Correct answer: D – Lifetime risk does not diminish because asbestos fibres remain permanently in body tissues

Unlike smoking where risk decreases after cessation, inhaled asbestos fibres persist permanently in body tissues, meaning the lifetime risk of mesothelioma never diminishes after any exposure.

Q23: Which gene is most commonly mutated in both sporadic and familial malignant mesothelioma?

  1. A. TP53 — involved in cell cycle arrest and apoptosis regulation
  2. B. BAP1 — tumour suppressor involved in DNA repair affected in familial cases
  3. C. KRAS — oncogene activated by asbestos-induced reactive oxygen species
  4. D. BMPR2 — bone morphogenetic protein receptor linked to pulmonary hypertension

Correct answer: B – BAP1 — tumour suppressor involved in DNA repair affected in familial cases

BAP1 is the most commonly mutated gene in sporadic mesothelioma and is also affected by germline mutations in familial mesothelioma — asbestos generates reactive oxygen species causing DNA damage.

Q24: A pleural effusion with protein 30 g/L and neutrophilic infiltrate develops following right lower lobe pneumonia. This is best classified as:

  1. A. Transudate from reduced oncotic pressure secondary to hypoalbuminaemia
  2. B. Hydrothorax from elevated hydrostatic pressure in congestive heart failure
  3. C. Chylothorax from lymphatic obstruction by reactive hilar lymphadenopathy
  4. D. Exudate from microbial invasion — suppurative pleuritis progressing toward empyema

Correct answer: D – Exudate from microbial invasion — suppurative pleuritis progressing toward empyema

An exudate (protein 30 g/L with inflammatory cells) from pneumonia represents suppurative pleuritis from direct microbial extension — one of the four principal causes of pleural exudate formation.

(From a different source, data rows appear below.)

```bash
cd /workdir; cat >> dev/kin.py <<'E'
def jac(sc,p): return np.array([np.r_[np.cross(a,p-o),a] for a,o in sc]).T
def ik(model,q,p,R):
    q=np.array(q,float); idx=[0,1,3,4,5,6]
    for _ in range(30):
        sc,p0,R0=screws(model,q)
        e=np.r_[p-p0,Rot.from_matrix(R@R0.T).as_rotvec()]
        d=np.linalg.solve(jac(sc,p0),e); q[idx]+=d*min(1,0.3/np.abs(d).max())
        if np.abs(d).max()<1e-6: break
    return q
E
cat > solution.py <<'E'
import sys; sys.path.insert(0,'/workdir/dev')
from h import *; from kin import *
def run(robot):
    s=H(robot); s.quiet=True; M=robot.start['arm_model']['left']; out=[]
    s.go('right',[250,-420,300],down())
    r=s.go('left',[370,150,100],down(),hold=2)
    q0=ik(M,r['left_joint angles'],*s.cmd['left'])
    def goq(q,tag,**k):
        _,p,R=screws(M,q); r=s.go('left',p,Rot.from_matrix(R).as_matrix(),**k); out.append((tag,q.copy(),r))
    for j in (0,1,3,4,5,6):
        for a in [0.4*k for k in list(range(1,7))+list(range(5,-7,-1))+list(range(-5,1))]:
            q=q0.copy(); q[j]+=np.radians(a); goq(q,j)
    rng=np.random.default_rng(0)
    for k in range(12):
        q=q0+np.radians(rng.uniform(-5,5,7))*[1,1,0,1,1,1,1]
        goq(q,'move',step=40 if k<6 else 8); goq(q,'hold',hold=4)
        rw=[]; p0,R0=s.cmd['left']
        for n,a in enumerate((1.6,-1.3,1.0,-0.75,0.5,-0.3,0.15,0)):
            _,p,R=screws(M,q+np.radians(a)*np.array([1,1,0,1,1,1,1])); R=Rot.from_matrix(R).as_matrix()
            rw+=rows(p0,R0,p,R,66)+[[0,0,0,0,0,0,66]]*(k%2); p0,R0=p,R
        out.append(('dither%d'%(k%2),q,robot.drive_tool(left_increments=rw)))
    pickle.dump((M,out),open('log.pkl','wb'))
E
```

Q25: A young male develops sudden dyspnoea, absent right breath sounds, tracheal deviation to the left, and rapidly falling blood pressure. The immediately life-threatening mechanism is:

  1. A. Massive haemothorax from intercostal vessel laceration compressing the lung
  2. B. Tension pneumothorax — ball-valve air leak causing mediastinal shift and circulatory collapse
  3. C. Massive pulmonary embolism causing acute right-sided heart failure
  4. D. Spontaneous oesophageal rupture with mediastinal emphysema and pleural contamination

Correct answer: B – Tension pneumothorax — ball-valve air leak causing mediastinal shift and circulatory collapse

Tension pneumothorax occurs when a ball-valve leak allows air into but not out of the pleural space — the resulting mediastinal shift compresses the pulmonary circulation and can cause rapid death.